Crystal structure and sequence alignment of full-length HpMinE. A. Ribbon view showing the overall dimeric structure of HpMinE. Subunits MolA and MolB are coloured blue and orange respectively. The homodimeric interface of HpMinE is comprised of the α-face (the anti-parallel α-helices) and the β-face (six anti-parallel β-strands). These figures were made using PyMOL (DeLano, 2002). B. Ribbon view of the HpMinE monomer. The monomeric structure consists of an α-helix (αA) and three anti-parallel β-strands (βA, βB and βC). Helix αA and two β-strands (βB and βC) are coloured blue and orange respectively. The β-strand located at the dimer interface (βA) is coloured green. C. Comparison of the structures of the full-length HpMinE and truncated EcMinE (pdb id 1EV0) dimers. Full-length HpMinE is shown in blue, except the N-terminal strand (βA) is shown in green. Truncated EcMinE is shown in orange. D. Sequence alignment of HpMinE with homologous sequences from other Gram-negative bacteria. The amino acid sequences of MinE from H. pylori, E. coli, N. gonorrhoeae, Shigella flexneri, Salmonella typhi, Salmonella typhimurium, Yersinia pestis, Vibrio cholerae, Vibrio vulnificus, Pseudomonas aeruginosa, Pseudomonas putida, Xylella fastidiosa, Agrobacterium tumefaciens, Brucella melitensis and Deinococcus radiodurans were aligned using the Clustal X programme (Thompson et al., 1997). The locations of the anti-MinCD domain (orange) and TSD (blue) in the HpMinE are indicated. Residues that contribute to the hydrophobic core between the α-face and β-face of the HpMinE dimer are indicated by open circles above sequences.

Fig. 2

The dimer interface within the HpMinE structure. A. Close-up view of the interacting residues in the α-face (Y34, M38, E41, I42, V45 and Y49). Protomers MolA and MolB are coloured blue and orange respectively. The four-amino acid cluster comprised of E41 and V45 from each subunit is located at the centre of the α-face.
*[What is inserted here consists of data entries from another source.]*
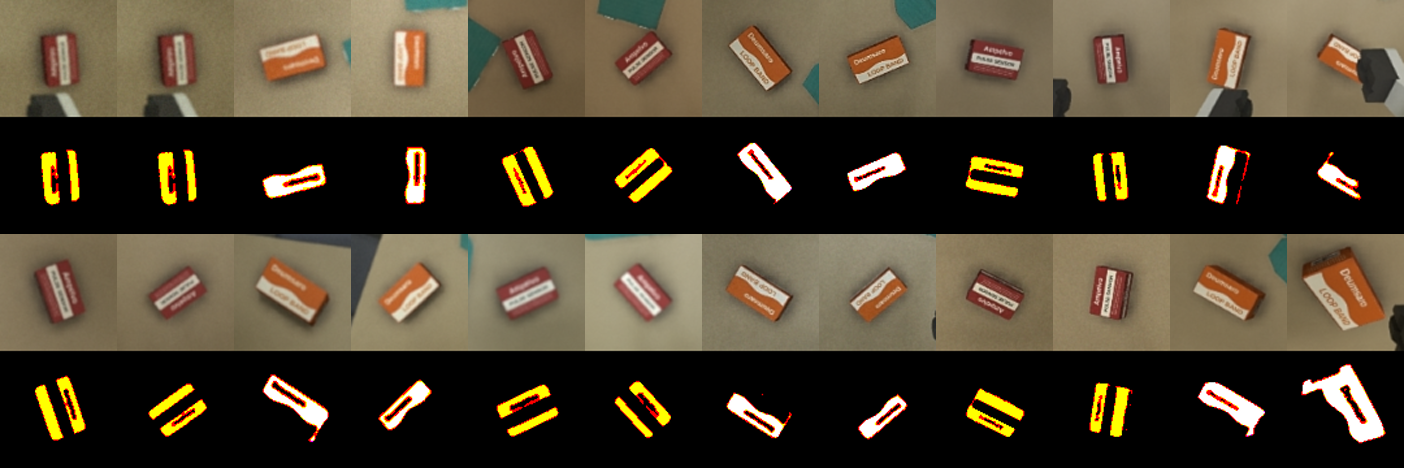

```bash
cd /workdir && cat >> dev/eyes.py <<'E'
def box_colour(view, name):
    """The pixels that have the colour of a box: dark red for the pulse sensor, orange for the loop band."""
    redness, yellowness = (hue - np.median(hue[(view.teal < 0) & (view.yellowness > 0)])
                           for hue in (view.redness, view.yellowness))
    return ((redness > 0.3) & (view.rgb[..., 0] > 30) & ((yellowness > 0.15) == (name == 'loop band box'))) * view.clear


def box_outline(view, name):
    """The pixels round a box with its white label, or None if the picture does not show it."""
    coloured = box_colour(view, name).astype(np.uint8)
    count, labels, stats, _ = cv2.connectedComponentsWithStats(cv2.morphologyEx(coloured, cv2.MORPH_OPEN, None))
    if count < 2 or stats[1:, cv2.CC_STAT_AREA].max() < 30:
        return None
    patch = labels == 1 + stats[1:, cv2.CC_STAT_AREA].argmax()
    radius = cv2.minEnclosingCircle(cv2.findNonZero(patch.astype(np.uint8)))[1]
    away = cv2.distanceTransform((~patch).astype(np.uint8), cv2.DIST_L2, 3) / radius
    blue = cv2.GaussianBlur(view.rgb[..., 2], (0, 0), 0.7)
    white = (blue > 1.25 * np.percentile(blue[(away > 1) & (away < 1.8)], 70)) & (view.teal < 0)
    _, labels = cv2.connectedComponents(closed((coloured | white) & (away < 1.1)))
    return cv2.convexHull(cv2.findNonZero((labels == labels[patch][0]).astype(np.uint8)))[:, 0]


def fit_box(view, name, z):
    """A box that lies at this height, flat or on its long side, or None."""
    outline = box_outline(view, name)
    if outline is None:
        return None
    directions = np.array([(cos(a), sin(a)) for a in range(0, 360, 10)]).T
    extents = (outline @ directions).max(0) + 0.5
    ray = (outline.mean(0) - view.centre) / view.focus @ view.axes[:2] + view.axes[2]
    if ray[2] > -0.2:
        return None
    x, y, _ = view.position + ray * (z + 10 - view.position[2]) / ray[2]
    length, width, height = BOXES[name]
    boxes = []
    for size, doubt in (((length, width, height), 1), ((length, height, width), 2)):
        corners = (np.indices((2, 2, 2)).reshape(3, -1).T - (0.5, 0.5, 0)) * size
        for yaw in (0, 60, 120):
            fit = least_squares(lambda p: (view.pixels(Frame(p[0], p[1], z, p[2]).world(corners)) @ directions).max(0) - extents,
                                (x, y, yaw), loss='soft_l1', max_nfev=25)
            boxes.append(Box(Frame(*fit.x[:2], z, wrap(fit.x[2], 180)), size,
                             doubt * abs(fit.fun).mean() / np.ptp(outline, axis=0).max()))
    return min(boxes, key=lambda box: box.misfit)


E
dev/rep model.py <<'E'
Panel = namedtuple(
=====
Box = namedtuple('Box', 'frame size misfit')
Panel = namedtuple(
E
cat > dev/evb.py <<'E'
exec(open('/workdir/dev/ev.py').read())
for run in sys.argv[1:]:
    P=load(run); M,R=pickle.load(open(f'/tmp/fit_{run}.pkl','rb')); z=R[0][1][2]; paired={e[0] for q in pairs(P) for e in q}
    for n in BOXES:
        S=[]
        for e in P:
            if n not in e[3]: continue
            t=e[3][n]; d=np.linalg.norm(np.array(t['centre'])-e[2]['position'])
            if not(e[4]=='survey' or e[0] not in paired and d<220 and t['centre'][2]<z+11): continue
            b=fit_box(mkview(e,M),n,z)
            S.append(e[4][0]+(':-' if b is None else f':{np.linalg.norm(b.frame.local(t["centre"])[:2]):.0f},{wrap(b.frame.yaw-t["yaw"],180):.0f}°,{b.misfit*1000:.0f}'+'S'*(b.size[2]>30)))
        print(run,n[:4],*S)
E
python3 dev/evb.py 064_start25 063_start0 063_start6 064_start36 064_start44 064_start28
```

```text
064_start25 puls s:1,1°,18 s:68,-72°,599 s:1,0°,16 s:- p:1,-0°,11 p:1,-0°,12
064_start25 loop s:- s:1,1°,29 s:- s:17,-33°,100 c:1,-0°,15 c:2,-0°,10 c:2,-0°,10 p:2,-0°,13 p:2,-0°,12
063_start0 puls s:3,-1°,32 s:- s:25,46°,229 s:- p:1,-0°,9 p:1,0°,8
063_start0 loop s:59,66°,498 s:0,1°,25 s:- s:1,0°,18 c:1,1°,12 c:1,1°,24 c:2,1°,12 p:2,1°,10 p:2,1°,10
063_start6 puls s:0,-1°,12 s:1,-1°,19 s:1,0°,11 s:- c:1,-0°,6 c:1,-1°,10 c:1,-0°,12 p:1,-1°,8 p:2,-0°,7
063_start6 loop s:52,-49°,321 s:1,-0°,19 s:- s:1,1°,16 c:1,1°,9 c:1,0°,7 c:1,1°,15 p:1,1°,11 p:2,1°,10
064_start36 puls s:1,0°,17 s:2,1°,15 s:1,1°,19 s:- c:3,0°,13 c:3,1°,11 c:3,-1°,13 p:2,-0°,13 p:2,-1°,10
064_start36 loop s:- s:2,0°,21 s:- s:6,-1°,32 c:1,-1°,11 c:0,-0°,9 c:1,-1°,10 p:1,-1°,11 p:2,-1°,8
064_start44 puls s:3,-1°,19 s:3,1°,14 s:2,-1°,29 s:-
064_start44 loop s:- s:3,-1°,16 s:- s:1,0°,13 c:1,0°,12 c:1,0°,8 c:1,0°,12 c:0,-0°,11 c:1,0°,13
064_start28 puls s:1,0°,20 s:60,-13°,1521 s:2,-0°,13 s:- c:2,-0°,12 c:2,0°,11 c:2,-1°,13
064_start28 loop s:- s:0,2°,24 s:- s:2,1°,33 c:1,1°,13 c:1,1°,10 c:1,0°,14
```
In particular, the E41 residues (MolA/MolB) make hydrogen bonds with the respective Y49 residues. Hydrogen bonds are shown as dotted lines. B. Close-up view of the interacting residues in the β-face (L20, K21, L22, I23, L24 and A25). Hydrogen bonds are shown as dotted lines. C. The dimeric structure of HpMinE coloured according to a relative conservation index (1 to 100) based on homologous MinE sequences from other Gram-negative bacteria, including E. coli, N. gonorrhoeae, S. flexneri, S. typhi, S. typhimurium, Y. pestis, V. cholerae, V. vulnificus, P. aeruginosa, P. putida, X. fastidiosa, A. tumefaciens, B. melitensis and D. radiodurans. The relative conservation index was calculated using the Clustal X programme. The residues that form the hydrophobic core between the α-face and β-face (L20, L22, L24, I42, I43 and I46) are highly conserved.

Fig. 3

MinE residues important for topological specificity function and E-ring formation. A. Representation of HpMinE residues that correspond to mutated EcMinE or NgMinE residues used to determine which residues are important for topological specificity function and E-ring formation. Residues important for topological specificity and E-ring formation are coloured orange; less important residues are coloured blue. B. Summary of the effects of MinE mutants on the cell division phenotype and E-ring formation. E-ring formation indicates the percentage of cells with E-rings. Phenotype is classified into three distinct types based on the cell morphology. WT, wild-type phenotype; Rod, filamentous phenotype; Minicelling, minicelling phenotype containing a mixed population of minicells, wild-type cells and short filaments.

Fig. 4

The multimeric structure of HpMinE. A. Ribbon view of the multimeric structure of HpMinE generated by the sixfold symmetry in the crystal. The width and length of a single turn of the multimeric structure are approximately 5.5 and 12.5 nm respectively. The N-terminus of each HpMinE is shown as a red sphere. B. Close-up view of the interacting residues in the interface between two dimers (blue and green). Residues I55, H56 and F57 are involved in hydrophobic interaction, and H56 makes a hydrogen bond with D54.